- 7.02.2014 00:00
YUVARLAK rakamlar ancak sembolik anlam ifade eder. Değeri duygusaldır. Olsun.
2014 takvimine girdik ki, işte bu yıldan itibaren hep o sembolizmler ön plana çıkacak.
Çünkü çok uzun sürmüş bir 19. asrı noktalayan, fakat 1989’daki komünist hezimetle çabucak sona ermiş şu çok kısa, ama kısalığına rağmen insanlık tarihinde hiç olmadığı ölçüde korkunç 20. asrı başlatan virajın yüzüncü yıldönümü geldi.

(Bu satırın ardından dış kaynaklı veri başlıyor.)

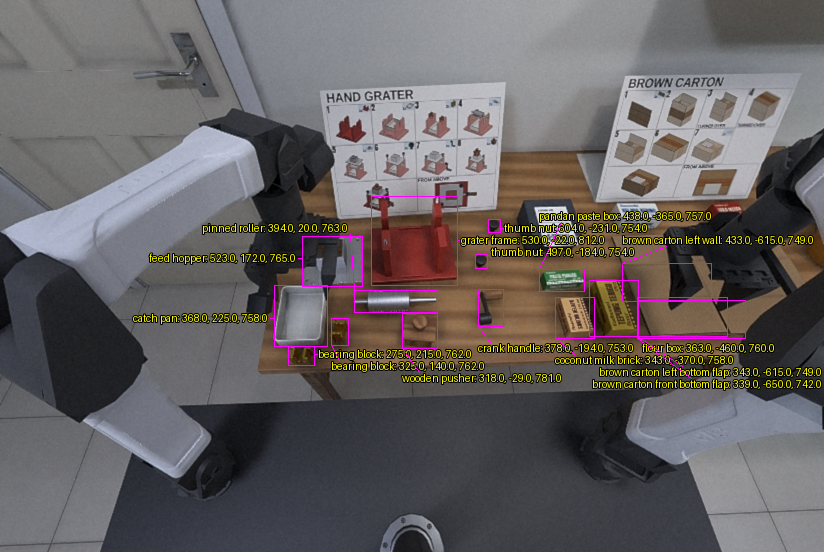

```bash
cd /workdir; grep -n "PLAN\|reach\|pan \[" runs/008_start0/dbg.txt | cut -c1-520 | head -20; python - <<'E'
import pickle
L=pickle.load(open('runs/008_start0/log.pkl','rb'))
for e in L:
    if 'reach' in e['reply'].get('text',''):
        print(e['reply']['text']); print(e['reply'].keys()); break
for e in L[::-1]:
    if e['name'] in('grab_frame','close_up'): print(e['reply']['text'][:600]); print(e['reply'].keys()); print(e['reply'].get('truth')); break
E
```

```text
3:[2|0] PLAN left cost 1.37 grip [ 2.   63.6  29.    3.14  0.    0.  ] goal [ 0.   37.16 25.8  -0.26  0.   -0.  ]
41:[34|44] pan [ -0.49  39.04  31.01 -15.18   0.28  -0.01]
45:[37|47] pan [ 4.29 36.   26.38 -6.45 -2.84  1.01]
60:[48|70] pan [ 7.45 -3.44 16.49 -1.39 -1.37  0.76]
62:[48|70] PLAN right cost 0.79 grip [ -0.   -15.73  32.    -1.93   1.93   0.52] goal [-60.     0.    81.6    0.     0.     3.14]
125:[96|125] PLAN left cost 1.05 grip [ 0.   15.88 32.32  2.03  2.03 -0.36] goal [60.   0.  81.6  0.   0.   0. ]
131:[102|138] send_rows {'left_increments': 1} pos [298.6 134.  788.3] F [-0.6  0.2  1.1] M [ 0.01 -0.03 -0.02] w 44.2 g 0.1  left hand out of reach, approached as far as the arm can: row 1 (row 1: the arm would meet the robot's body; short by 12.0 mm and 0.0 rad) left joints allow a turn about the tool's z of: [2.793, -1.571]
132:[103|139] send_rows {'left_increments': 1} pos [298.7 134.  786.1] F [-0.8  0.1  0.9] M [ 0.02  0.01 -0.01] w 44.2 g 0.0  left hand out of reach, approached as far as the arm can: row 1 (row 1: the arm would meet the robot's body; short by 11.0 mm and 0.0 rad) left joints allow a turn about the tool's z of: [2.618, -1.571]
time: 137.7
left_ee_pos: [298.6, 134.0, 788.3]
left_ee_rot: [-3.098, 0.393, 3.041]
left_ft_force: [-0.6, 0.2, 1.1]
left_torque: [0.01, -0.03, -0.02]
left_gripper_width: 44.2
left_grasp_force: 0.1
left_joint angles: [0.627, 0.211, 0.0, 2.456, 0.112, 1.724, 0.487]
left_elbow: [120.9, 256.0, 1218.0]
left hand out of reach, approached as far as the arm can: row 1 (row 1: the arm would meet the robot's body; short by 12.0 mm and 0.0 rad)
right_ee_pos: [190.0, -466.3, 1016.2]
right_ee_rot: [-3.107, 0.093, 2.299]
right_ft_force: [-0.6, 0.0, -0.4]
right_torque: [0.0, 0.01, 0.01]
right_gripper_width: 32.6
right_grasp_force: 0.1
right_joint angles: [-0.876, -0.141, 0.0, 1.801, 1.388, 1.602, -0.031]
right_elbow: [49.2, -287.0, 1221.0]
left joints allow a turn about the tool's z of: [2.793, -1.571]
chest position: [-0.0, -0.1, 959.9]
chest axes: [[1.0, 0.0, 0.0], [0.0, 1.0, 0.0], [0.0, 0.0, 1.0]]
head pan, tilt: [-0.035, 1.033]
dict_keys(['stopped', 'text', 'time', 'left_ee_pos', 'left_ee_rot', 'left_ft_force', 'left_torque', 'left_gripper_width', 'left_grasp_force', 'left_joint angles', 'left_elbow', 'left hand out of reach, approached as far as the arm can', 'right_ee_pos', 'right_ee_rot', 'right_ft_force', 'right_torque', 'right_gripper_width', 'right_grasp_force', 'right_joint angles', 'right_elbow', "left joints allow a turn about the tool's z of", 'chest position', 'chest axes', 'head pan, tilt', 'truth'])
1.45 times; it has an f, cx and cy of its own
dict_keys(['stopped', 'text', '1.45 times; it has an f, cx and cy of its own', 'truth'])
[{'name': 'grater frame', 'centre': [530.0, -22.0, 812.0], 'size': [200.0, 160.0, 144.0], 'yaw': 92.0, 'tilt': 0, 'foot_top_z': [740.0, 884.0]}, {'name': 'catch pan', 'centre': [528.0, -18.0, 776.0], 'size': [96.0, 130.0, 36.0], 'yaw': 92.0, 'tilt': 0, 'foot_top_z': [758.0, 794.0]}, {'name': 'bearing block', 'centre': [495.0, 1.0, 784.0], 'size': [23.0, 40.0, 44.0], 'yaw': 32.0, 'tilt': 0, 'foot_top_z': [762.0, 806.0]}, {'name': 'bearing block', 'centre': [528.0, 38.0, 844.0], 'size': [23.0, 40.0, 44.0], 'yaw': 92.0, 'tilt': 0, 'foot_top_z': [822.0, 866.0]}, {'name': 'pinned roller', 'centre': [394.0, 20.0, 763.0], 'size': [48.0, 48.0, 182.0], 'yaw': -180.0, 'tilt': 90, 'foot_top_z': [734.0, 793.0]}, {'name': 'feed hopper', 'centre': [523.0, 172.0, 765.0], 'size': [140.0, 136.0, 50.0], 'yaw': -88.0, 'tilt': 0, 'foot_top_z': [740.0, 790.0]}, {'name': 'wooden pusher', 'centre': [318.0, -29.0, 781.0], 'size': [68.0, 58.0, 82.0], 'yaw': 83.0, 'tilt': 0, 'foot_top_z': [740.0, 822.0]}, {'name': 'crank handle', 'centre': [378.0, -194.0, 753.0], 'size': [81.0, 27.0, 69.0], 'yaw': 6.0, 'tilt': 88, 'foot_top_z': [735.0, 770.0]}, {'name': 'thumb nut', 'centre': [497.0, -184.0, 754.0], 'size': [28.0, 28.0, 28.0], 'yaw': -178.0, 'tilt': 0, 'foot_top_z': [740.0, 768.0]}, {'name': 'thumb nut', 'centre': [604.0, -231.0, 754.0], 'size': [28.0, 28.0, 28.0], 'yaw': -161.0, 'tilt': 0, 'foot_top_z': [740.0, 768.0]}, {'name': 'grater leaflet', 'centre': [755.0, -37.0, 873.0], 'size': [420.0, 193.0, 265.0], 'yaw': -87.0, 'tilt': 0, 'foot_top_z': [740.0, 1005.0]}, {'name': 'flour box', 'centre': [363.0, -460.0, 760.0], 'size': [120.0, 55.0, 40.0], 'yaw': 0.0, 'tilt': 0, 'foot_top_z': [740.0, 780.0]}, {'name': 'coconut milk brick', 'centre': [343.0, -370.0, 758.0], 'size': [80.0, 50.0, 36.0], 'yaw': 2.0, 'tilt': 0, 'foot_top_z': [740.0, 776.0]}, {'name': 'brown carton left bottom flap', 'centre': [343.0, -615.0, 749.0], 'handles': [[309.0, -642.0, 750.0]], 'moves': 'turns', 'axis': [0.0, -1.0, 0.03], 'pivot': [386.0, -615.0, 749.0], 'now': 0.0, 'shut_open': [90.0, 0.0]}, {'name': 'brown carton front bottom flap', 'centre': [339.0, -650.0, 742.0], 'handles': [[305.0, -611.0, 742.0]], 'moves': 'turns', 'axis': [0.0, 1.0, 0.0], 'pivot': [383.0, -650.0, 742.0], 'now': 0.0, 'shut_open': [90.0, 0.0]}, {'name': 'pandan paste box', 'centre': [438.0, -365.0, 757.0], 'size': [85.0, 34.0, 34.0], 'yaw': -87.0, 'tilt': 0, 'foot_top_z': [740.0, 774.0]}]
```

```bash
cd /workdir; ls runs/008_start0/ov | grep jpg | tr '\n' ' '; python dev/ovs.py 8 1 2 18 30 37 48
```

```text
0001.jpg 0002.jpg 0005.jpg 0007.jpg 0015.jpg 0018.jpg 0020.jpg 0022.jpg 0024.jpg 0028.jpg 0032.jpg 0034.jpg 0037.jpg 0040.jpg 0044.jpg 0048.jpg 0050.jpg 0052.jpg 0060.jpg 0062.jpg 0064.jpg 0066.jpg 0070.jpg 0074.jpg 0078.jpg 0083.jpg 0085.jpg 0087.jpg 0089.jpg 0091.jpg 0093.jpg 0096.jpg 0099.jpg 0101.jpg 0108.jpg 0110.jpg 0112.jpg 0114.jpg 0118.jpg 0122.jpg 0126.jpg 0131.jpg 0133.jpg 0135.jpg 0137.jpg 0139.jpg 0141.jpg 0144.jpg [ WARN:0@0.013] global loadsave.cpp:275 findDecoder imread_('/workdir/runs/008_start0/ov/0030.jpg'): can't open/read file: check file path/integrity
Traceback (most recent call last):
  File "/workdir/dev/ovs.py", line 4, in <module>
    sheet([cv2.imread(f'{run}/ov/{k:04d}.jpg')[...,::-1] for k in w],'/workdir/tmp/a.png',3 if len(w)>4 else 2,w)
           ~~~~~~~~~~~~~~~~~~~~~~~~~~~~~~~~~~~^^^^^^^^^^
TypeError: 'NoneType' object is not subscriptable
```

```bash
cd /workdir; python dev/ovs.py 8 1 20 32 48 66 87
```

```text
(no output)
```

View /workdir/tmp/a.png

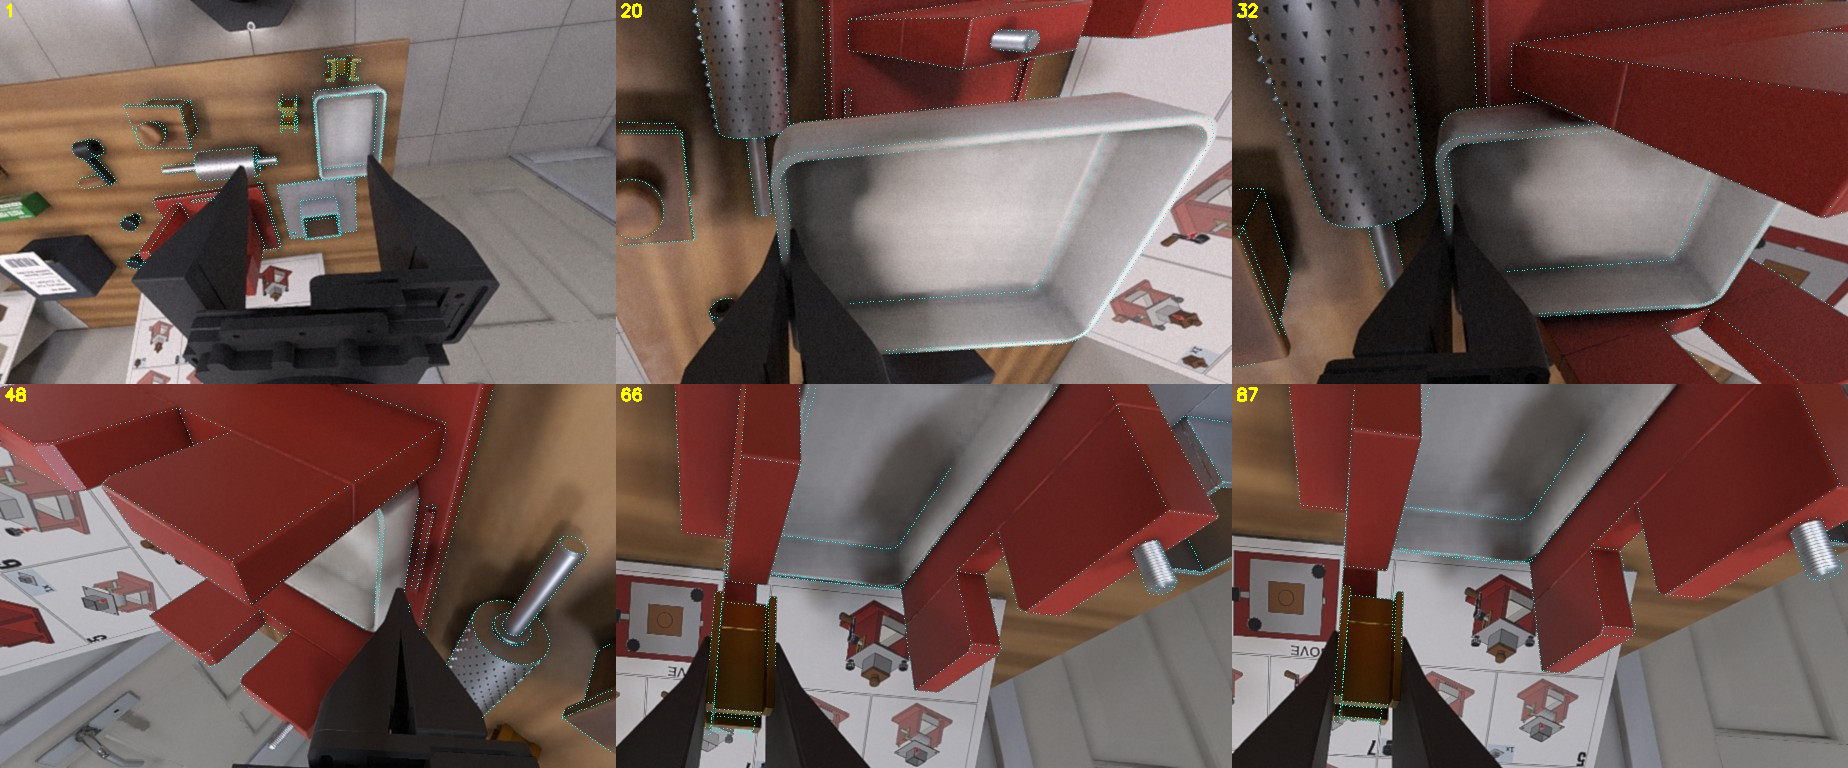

Birinci Dünya Savaşı’nı kastediyorum.
***
O savaş ki yukarıdaki insanlığın çehresini tümüyle bambaşka kıldı.
Artı, hem eski değerleri berhava etti, hem de aslında bitmediği ve daha sonraki savaşların kuluçkasına yattığı için teyakkuz durumunu yine aynı 1989’a dek sürdürdü.
Ben de buradan yola çıkarak ve tabii ki eğer ömrüm vefa eder, elim de kalem tutarsa, hiç olmazsa 2018 nihayetine kadar, siyasi gelişmeleri ve askerî muharebeleriyle ara ara ve sene be sene bu muazzam hercümerci irdelemeye çalışacağım.
Zira 1914 sırf evrensel tarihi değil bizim tarihimizi de muazzam ölçüde dönüştürdü.
Hengâmeye çokuluslu bir imparatorluk olarak girdik ve ulus-devlet kimliği edinmiş bir cumhuriyet olarak çıktık.
Dolayısıyla konuya ilkin, Harb-i Umumi’ye katılmak zorunda mıydık sorusunu sorarak başlamak gerekiyor.
***
KESTİRMEDEN söylüyorum: Hayır, değildik!
Oysa önce milliyetçi tarihçiler, sonra da ulusalcı dezenformatörler Enver’in Alman zırhlılarına Osmanlı bandırası çektirterek ve oldubittiyi “bir çocuğumuz oldu” yüzsüzlüğüyle duyurarak ülkeyi felâkete sürüklemesine bahane bulmak için daima bin bir tez uydurdular.
Yok efendim Türkiye zaten katılmak mecburiyetindeymiş... Çünkü “I. emperyalist paylaşım savaşının” (!) esas ve asıl hedefi İmparatorluğu bölüşmek sevdasıymış...
İnsanın kendini tutamayıp elinin körü diyeceği geliyor!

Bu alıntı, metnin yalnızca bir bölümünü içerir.